I was reading some random news bit on Yahoo about Ned Kelly, a criminal in Australia back in the 1800’s. They were able, recently, to identify his remains from those of 30-something others who are unidentified using forensic evidence. I didn’t know who Ned Kelly was so I looked him up (I didn’t realize he was famous and that at least two movies, one with Mick Jagger and one with Heather Ledger had been done about his life). This dude was one tough S.O.B.! I’m copying and pasting a bit from his wiki page here, this is just a small portion so feel free to go on to read the rest, but I thought this small part had enough interesting and humorous bits to start you off. It’s also cool to me to imagine how these actually went down as I watch the words paint the movie in my head.

Ned Kelly’s Wiki Page

In 1869, the 14-year-old Ned Kelly was arrested for assaulting a Chinese pig farmer named Ah Fook.[9] Ah Fook claimed that he had been robbed by Ned, who stated that Ah Fook had a row with his sister Annie. Kelly spent ten days in custody before the charges were dismissed. From then on the police regarded him as a “juvenile bushranger”.
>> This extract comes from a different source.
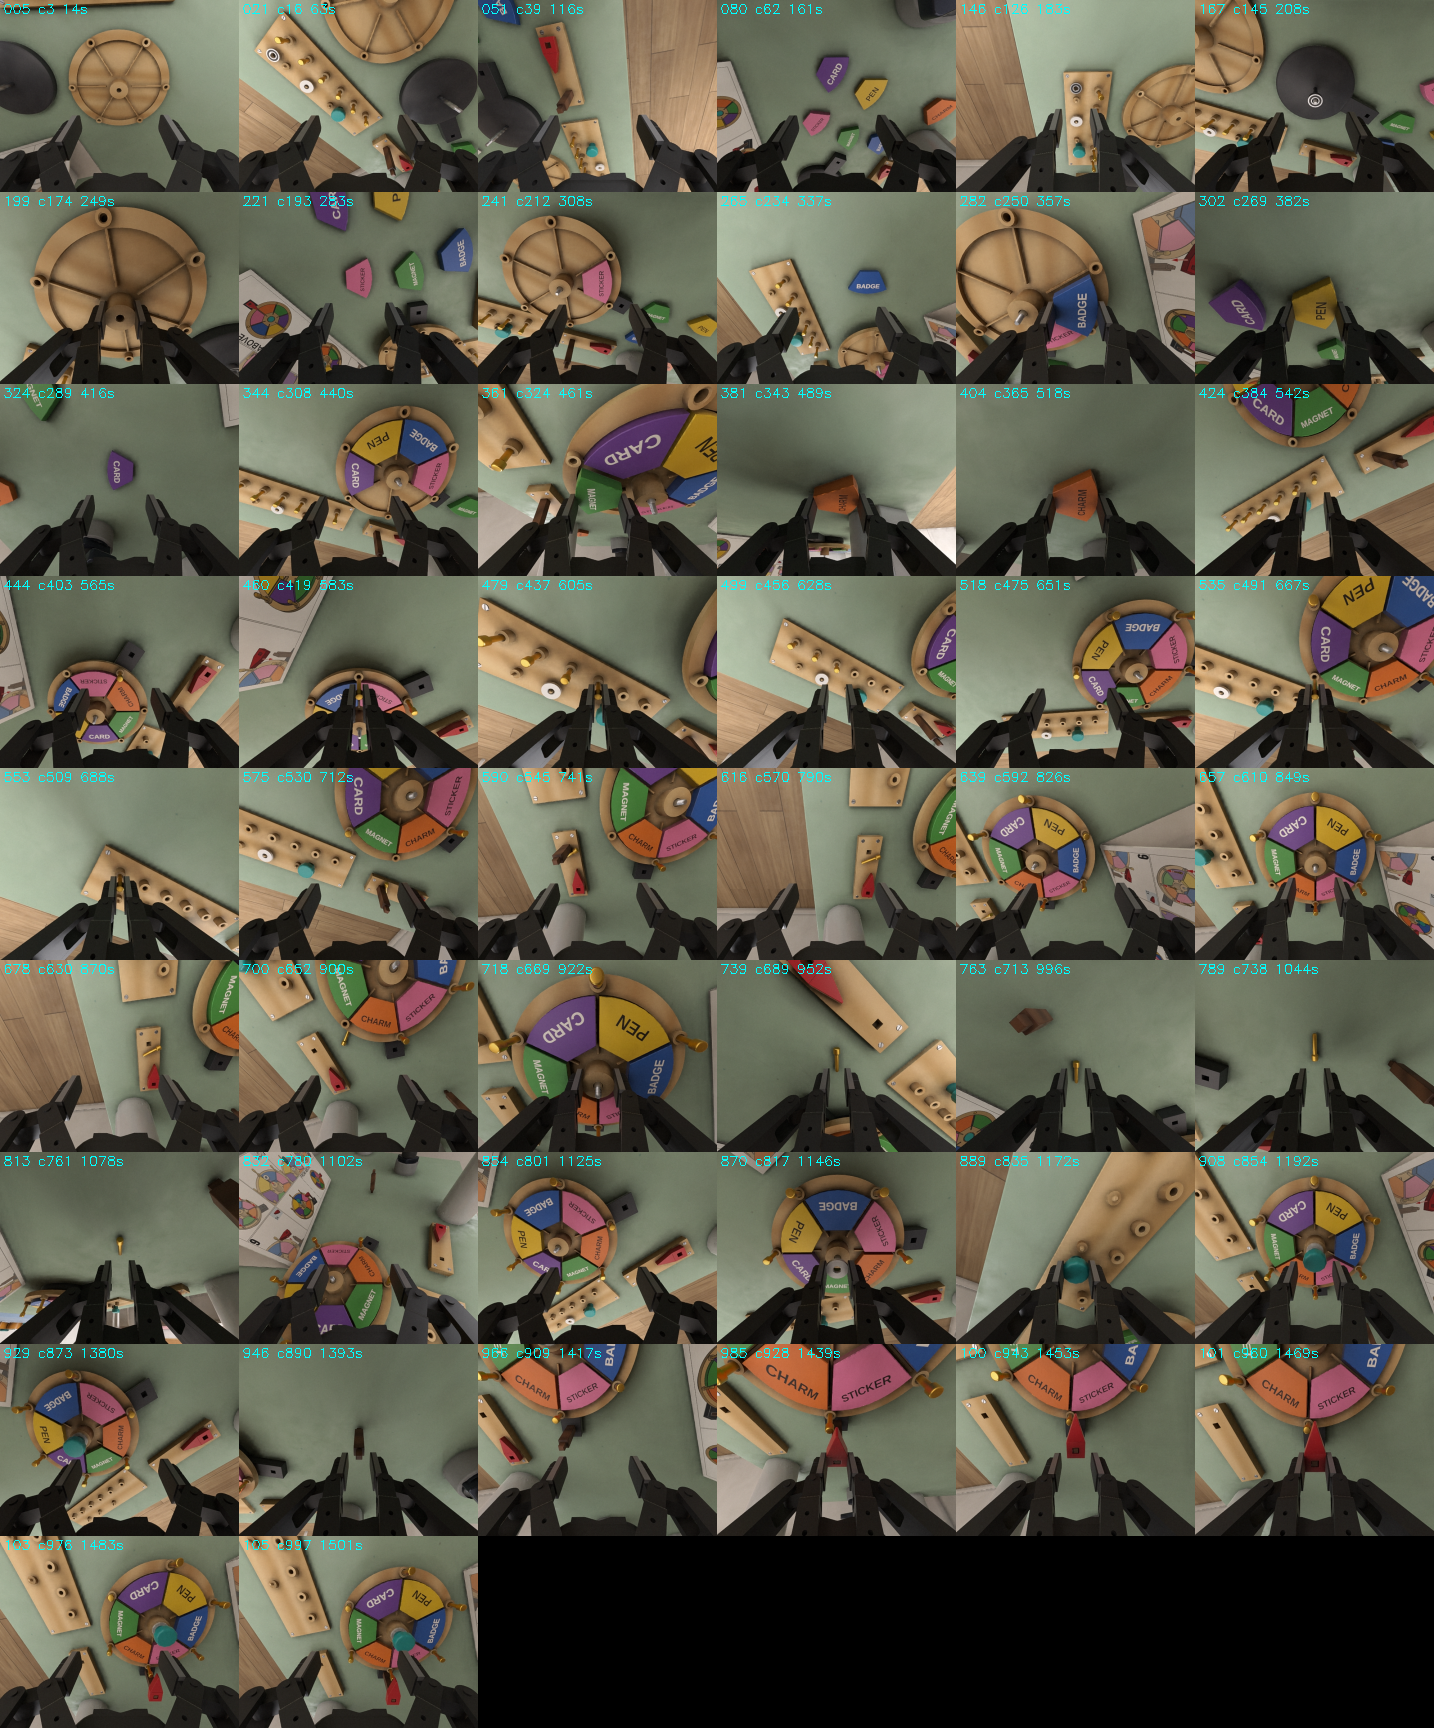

The following year, he was arrested and accused of being an accomplice of bushranger Harry Power. No evidence was produced in court and he was released after a month. Historians tend to disagree over this episode: some see it as evidence of police harassment; others believe that Kelly’s relatives intimidated the witnesses, making them reluctant to give evidence. Ned’s grandfather, James Quinn, owned a huge piece of land at the headwaters of the King River known as Glenmore Station, where Power was ultimately arrested. Following Power’s arrest it was rumoured that Ned had informed on him and Ned was treated with hostility within the community. Ned wrote a letter to police Sergeant Babington pleading for his help in the matter. The informant was in fact Ned’s uncle, Jack Lloyd.

In October 1870, Kelly was arrested again for assaulting a hawker, Jeremiah McCormack, and for his part in sending McCormack’s childless wife an indecent note that had calves’ testicles enclosed. This was a result of a row earlier that day caused when McCormack accused a friend of the Kellys, Ben Gould, of using his horse without permission. Gould wrote the note, and Kelly passed it on to one of his cousins to give to the woman. He was sentenced to three months’ hard labour on each charge.

Upon his release Kelly returned home. There he met Isaiah “Wild” Wright who had arrived in the area on a chestnut mare. While he was staying with the Kellys the mare had gone missing and Wright borrowed one of the Kelly horses to return to Mansfield. He asked Ned to look for the chestnut and keep it until his return. Kelly found the mare and used it to go to Wangaratta where he stayed for a few days but while riding through Greta on his way home, Ned was approached by police constable Hall who, from the description of the animal, knew the horse was stolen property. When his attempt to arrest Kelly turned into a fight, Hall drew his gun and tried to shoot him, but Kelly overpowered the policeman and humiliated him by riding him like a horse.[10] Hall later struck Kelly several times with his revolver after he had been arrested. Ned always maintained that he had no idea that the mare actually belonged to the Mansfield postmaster and that Wright had stolen it. After just three weeks of freedom, 16-year-old Kelly, along with his brother-in-law Alex Gunn, was sentenced to three years imprisonment with hard labour for “feloniously receiving a horse”. “Wild” Wright escaped arrest for the theft on 2 May following an “exchange of shots” with police, but was arrested the following day, Wright received only eighteen months for stealing the horse.[11] After his release from prison in 1874, Ned allegedly fought and won a bare-knuckled boxing match with ‘Wild’ Wright that lasted 20 rounds.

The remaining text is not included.